This Washington Post article provides pretty good background on the story. Note that “state Democratic officials, who had been expecting the suit, said they had worked with each presidential campaign since last spring to craft the process, including the casino precincts, to drum up the largest turnout possible.” And, get this: “Minutes from the meeting last March when the state Democratic committee approved the caucus process show that several of the parties to the suit were there and approved of the process.”

Still, Bill Clinton vigorously defends the lawsuit.

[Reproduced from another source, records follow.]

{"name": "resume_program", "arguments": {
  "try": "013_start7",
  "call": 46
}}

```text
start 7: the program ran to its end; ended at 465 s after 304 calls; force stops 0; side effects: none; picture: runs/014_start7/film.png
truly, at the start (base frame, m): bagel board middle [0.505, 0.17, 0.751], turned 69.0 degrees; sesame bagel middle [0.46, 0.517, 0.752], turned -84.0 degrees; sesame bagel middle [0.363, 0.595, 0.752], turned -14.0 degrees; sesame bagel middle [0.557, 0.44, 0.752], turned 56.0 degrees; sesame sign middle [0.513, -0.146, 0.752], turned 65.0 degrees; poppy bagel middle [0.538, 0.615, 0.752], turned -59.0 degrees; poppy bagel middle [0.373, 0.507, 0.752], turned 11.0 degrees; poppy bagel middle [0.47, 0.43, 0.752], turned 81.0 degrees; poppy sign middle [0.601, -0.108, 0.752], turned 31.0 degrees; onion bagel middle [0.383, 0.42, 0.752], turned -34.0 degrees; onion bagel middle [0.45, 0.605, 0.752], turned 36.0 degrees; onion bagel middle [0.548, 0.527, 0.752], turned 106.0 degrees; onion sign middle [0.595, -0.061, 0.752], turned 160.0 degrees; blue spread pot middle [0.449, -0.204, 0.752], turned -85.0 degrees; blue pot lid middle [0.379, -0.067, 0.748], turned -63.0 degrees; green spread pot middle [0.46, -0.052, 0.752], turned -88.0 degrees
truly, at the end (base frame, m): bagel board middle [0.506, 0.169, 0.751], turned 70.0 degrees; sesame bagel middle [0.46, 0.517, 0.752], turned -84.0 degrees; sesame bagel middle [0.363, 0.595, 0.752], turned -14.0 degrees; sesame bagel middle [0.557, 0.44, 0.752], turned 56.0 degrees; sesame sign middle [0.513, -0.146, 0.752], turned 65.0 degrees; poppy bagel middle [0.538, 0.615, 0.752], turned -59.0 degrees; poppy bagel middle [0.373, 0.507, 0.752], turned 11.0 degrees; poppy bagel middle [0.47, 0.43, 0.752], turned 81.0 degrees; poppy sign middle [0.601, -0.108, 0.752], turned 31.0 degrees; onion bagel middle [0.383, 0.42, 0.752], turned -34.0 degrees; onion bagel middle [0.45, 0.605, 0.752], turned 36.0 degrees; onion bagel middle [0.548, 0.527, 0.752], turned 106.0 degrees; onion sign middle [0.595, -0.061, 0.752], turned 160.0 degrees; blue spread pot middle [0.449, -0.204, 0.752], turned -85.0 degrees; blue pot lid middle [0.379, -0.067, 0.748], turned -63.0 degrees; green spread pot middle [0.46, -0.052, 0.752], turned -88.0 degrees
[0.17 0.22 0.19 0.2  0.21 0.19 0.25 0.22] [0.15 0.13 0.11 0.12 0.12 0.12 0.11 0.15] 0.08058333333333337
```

“Do you really believe that all the Democrats understood that they had agreed to give everybody who voted in a casino a vote worth five times as much as people who voted in their own precinct? Did you know that?” Mr. Clinton said in a testy exchange with a television reporter, Mark Matthews of KGO. “What happened is nobody understood what had happened. … Now, everybody’s saying, ‘Oh they don’t want us to vote.’ What they really tried to do was to set up a deal where their votes counted five times, maybe even more.”

Clinton’s claim that “nobody understood what had happened” seems dubious. These nobodies had many months to wake up to the reality of what they had approved, and yet somehow it didn’t occur to them to look into it until the Culinary Workers endorsed Obama. Right.

Here’s John Kerry’s take on the controversy. He thinks the lawsuit is bunk. I tend to agree.

Update: The lawsuit was dismissed.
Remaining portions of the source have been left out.